1/27/2012

Russia: Kid Fell In Sewer Exposing Serious Infrastructure Decay

The recent drowning of a toddler in Bryansk has turned national attention to the city's decrepit sewer system. But Russia’s infrastructure problems are nationwide. At least 10 cave-ins – like the one that killed 18-month-old Kiril Didenko – have occurred in the past two years.


Earlier this month, Tatyana Didenko, 26, was strolling down the sidewalk in the southwestern Russian city of Bryansk, pushing her toddler son in his stroller. Suddenly, the ground below her feet gave way, dropping the mother and 18-month-old Kiril into a fetid abyss.

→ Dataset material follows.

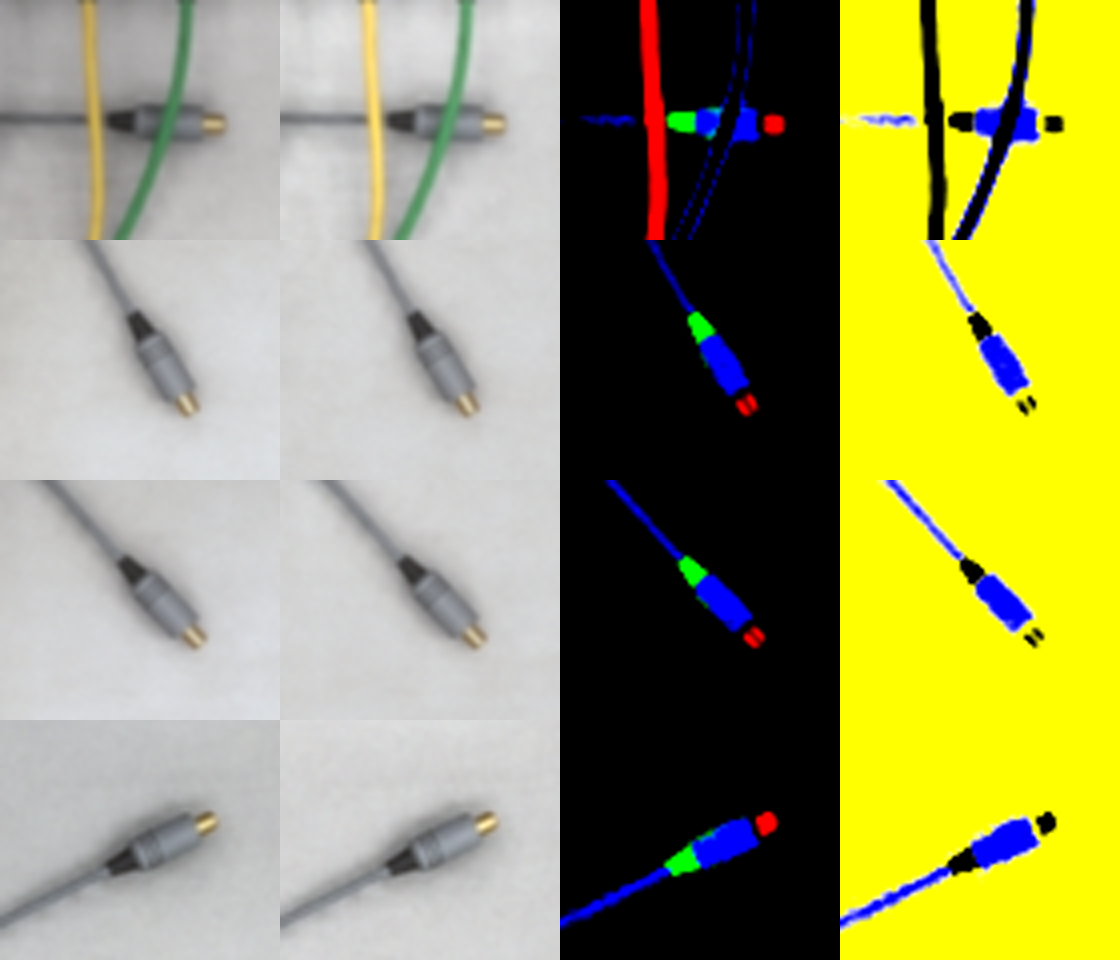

By her own account, Tatyana fell about 20 meters with the stroller into a sewer pipe. Fighting a strong current, she forced her way back to the opening and thus barely avoided being sucked deeper into the sewer system and drowning. Standing nearby were several people who knew the woman. They called her husband, Vladimir Didenko, the ranking lieutenant on the local police force, who was working about three kilometers away.

He arrived minutes later. On his way, Vladimir stopped other drivers, looking for ropes. When he arrived at the scene, he secured himself with the ropes and went in to pull out his wife. A couple minutes later, the rescue operation finally succeeded, and Tatyana, with the stroller she was still holding, was pulled to freedom. Only when she was freed from the sewer did she realize her son, Kiril, was no longer in the stroller.

For the next 27 hours, 16 special brigades, around 500 people in total, searched for the child in 59 different manholes along the eight-kilometer-long sewer system. At around 5 p.m. the following day Kiril’s lifeless body finally appeared.